Too Much Coffee

At the LRT…
It was my first time to ride the MRT-LRT combo alone. I was thrilled when I realized that I can ride in the females-only section so I ran to that area. I noticed that a lot of the women were packing up like sardines in one entrance so I decided to go farther. The moment I sat down, noticed that the women were staring at me like I was some sort of an oddity. Then I smelled the stench. The old woman beside me must’ve been sick or something. She didn’t have that old woman smell. She had the scent of illness. I looked around and saw a rope divider. Hm…what was that for? Then I looked right in front of me, where a sign read: THIS SIDE OF THE CAR IS ONLY FOR THE SICK, PREGNANT, AND WOMEN WITH CHILDREN. That was when I finally noticed that the women, who were staring at me, were bursting at the seams. I sighed, took a deep breath, adjusted Macbook Mi-Chan on my lap so they could see my stomach, and then blew up my tummy. I rubbed it for effect, too.

Toast of Mensa
Again, I blame the coffee. I had been in the business of talking for as long as I can remember, that it came as a shock when I found myself nervous up there. I just delivered my first speech, and I forgot 50% of it. Thank goodness, no one seemed to have noticed that the reason I had zero “Ahs” was because I would pause and smile whenever I felt it coming. My evaluator, who praised my confidence, had no friggin’ idea that my hands were shaking.

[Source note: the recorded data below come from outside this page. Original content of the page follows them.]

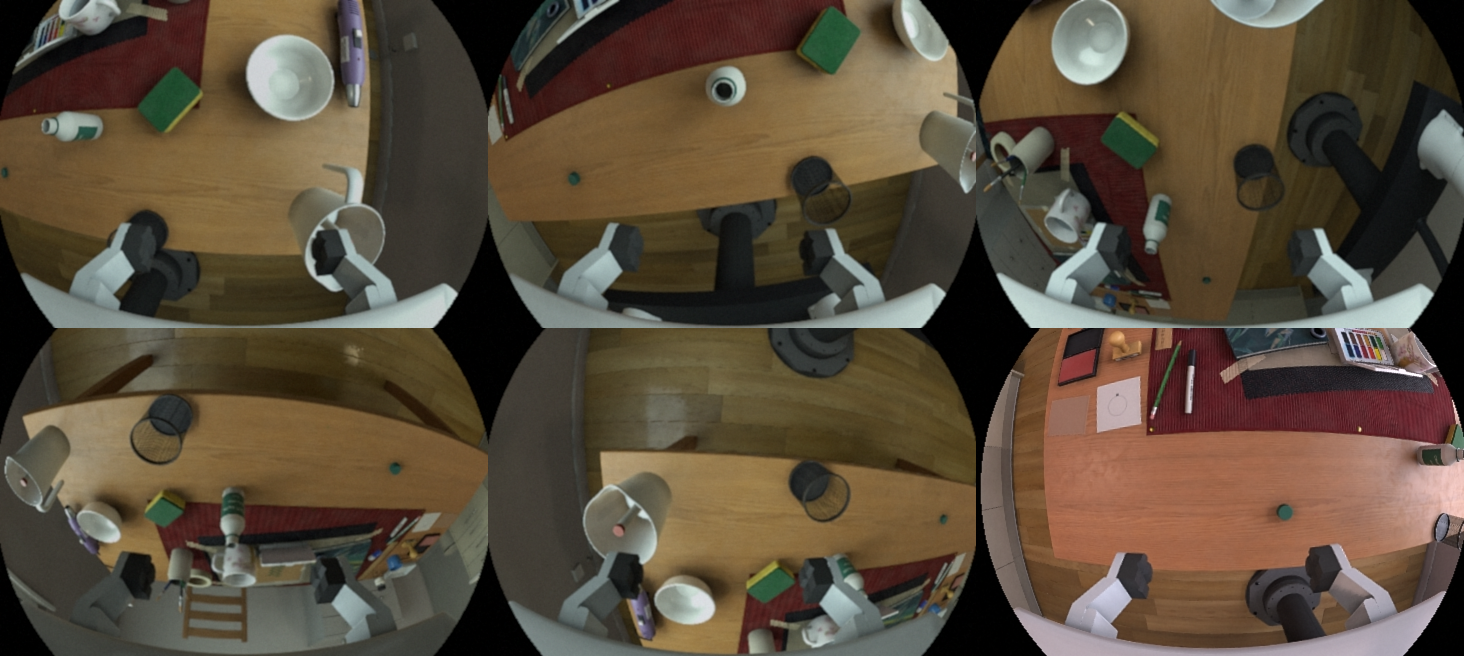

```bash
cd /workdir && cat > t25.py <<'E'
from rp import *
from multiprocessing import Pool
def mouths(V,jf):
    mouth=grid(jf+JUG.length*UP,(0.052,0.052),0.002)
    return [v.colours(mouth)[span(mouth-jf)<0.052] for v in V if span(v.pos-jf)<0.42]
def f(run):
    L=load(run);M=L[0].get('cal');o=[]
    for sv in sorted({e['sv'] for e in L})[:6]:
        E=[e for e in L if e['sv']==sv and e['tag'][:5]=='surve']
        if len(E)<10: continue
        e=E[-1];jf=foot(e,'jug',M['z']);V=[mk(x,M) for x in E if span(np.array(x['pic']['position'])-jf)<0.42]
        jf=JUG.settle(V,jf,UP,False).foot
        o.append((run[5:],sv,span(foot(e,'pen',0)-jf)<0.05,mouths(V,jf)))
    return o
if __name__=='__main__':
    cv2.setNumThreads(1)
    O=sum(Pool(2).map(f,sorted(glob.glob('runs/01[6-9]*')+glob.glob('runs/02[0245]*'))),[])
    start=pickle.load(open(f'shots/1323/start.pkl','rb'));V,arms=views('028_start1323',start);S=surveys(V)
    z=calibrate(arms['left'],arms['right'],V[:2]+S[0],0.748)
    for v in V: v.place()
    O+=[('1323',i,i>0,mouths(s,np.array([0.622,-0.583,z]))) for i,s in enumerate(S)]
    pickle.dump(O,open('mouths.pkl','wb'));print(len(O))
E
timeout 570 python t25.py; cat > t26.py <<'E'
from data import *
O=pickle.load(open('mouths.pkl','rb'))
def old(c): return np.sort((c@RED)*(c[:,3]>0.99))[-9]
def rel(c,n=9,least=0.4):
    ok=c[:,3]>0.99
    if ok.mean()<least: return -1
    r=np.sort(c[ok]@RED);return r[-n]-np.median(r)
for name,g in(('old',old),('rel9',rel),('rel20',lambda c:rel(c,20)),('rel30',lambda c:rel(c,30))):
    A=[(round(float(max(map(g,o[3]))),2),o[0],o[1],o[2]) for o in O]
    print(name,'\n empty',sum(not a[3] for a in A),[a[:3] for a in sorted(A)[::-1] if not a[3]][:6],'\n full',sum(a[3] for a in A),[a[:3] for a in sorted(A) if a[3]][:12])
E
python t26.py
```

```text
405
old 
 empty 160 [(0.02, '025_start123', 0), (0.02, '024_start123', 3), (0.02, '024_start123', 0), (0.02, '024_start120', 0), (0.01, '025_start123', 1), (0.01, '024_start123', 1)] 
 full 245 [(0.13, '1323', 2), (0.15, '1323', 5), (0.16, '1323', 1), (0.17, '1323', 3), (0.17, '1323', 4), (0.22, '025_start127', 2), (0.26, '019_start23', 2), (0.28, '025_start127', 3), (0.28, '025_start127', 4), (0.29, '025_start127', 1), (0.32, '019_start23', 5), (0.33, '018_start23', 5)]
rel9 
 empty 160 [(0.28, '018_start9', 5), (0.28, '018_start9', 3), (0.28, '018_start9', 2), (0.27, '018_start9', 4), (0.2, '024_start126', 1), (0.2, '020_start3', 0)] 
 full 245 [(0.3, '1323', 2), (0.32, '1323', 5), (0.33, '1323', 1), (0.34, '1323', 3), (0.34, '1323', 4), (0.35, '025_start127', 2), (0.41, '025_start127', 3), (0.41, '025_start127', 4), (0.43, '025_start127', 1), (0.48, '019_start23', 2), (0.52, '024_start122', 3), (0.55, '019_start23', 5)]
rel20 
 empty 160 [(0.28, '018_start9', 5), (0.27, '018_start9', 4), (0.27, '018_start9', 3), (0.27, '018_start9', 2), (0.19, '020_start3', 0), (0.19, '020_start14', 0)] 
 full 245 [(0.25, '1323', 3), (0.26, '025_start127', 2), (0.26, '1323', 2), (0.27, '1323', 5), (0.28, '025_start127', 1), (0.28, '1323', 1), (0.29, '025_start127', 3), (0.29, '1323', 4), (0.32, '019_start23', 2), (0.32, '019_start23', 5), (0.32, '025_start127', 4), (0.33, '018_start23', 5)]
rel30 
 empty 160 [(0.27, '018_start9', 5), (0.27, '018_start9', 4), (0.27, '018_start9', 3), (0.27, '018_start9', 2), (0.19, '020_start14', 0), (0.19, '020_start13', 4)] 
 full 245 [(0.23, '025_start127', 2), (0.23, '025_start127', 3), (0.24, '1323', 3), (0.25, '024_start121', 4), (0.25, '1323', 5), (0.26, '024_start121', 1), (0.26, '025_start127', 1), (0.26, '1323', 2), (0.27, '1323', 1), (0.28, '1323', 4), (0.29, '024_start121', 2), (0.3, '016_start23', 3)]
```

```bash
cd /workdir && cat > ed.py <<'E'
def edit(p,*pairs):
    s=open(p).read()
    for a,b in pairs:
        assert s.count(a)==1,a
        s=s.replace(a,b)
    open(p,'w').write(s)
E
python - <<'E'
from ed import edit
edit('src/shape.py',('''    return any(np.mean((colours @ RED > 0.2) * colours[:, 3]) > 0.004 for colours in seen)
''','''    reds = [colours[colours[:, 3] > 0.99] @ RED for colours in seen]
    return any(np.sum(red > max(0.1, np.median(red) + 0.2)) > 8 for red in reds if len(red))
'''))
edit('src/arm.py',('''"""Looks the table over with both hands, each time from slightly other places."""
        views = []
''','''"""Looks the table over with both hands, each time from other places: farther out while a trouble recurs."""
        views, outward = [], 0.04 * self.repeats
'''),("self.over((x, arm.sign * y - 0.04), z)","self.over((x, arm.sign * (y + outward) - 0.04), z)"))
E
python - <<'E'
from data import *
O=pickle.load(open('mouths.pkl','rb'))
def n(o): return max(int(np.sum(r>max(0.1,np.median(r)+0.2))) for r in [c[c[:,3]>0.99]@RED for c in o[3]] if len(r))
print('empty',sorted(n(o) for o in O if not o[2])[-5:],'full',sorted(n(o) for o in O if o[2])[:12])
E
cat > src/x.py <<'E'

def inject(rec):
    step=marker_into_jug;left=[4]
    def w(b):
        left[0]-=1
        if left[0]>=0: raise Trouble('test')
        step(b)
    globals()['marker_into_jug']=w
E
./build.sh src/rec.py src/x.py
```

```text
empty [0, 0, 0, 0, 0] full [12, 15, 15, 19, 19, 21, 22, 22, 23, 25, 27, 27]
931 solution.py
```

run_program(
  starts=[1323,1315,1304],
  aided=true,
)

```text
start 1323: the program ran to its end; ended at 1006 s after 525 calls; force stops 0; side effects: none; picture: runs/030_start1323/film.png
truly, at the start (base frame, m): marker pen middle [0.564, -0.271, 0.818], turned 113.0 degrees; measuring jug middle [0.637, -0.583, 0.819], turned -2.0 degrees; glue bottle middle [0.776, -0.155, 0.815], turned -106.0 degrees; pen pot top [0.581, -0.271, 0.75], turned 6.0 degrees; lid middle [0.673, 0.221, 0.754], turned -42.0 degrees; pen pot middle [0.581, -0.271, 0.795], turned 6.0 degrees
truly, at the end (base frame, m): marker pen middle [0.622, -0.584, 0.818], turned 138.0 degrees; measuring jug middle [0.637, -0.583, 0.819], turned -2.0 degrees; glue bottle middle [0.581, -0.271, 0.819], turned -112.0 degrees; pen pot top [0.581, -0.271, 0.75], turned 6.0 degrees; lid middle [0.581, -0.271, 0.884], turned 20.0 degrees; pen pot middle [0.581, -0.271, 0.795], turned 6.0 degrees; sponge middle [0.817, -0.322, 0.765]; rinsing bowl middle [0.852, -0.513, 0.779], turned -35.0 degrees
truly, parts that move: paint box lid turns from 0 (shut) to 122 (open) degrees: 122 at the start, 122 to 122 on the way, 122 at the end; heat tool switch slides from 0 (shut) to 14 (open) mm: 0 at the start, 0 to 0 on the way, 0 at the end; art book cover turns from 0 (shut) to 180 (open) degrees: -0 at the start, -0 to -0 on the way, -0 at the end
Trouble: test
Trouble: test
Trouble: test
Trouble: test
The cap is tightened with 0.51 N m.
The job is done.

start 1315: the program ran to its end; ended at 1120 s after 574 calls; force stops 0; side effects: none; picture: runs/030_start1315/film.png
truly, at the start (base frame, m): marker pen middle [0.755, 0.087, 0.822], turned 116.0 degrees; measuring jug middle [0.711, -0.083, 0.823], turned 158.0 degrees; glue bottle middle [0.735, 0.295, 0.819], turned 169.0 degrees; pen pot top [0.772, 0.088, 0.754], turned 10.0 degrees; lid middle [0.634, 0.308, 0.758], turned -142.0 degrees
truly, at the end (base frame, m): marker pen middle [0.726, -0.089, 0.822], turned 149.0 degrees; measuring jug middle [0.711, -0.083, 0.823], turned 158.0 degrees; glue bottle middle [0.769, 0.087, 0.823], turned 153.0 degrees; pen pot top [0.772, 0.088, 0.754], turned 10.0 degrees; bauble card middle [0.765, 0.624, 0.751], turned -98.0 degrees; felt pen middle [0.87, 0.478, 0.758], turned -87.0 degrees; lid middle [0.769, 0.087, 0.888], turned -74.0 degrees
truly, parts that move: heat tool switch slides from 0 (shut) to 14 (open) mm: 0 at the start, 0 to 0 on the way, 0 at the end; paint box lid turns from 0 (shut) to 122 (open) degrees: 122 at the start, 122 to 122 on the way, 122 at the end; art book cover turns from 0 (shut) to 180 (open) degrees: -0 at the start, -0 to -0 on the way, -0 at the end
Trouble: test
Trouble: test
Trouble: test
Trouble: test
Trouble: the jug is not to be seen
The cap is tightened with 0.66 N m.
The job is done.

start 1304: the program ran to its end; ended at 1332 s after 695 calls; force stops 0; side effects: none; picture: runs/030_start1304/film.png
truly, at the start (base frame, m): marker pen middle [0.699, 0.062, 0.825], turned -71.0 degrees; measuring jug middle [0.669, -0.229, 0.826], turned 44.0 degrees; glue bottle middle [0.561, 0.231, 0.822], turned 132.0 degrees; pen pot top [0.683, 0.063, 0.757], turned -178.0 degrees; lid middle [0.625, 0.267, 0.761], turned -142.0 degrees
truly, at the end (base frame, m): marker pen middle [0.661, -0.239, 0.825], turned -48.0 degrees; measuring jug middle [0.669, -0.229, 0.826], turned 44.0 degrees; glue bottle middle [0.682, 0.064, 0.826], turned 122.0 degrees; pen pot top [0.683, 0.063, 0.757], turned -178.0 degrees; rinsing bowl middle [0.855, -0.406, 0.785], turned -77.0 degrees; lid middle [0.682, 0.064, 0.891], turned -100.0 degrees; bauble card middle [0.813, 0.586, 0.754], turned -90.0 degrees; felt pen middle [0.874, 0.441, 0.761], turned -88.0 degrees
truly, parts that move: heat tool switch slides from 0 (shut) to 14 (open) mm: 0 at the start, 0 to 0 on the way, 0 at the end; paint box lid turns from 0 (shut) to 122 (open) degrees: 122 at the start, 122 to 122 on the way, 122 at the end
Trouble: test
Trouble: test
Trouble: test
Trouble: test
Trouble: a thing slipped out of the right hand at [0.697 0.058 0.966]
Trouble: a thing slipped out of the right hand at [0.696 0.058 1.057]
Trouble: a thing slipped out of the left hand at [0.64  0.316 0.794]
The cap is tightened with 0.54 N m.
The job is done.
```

COMMENTS from the old blog:

drewbocz wrote on Oct 31, ’06
This post made my day. 😀

daniel28 wrote on Nov 2, ’06
Wtf, LRT Sucks! There’s a plagued + diseased + tainted section?!?! OMFGWTFBBQ HAHAHAHA!

acid42 wrote on Nov 2, ’06, edited on Nov 2, ’06
On the contrary, the LRT serves a pretty good section of the commuting public.

The only people who have the right to curse it are the ones who’ve actually ridden it.

ogie915 wrote on Nov 2, ’06

I sighed, took a deep breath, adjusted Macbook Mi-Chan on my lap so they could see my stomach, and then blew up my tummy. I rubbed it for effect, too.

This cracked me up! Haha, really Bea, do you actually think people believed you were pregnant… sa payat mong yan? hahaha. Oh well, if they stopped looking then they mustve belived you.

@ogie
that’s the exact same thing that a friend of mine told me. i could be two months preggy, right? tutuy was making fun of my “pregnancy” until i challenged him if he’d be a willing father. OMGAWD!!!! LOL! (brokebackan na!)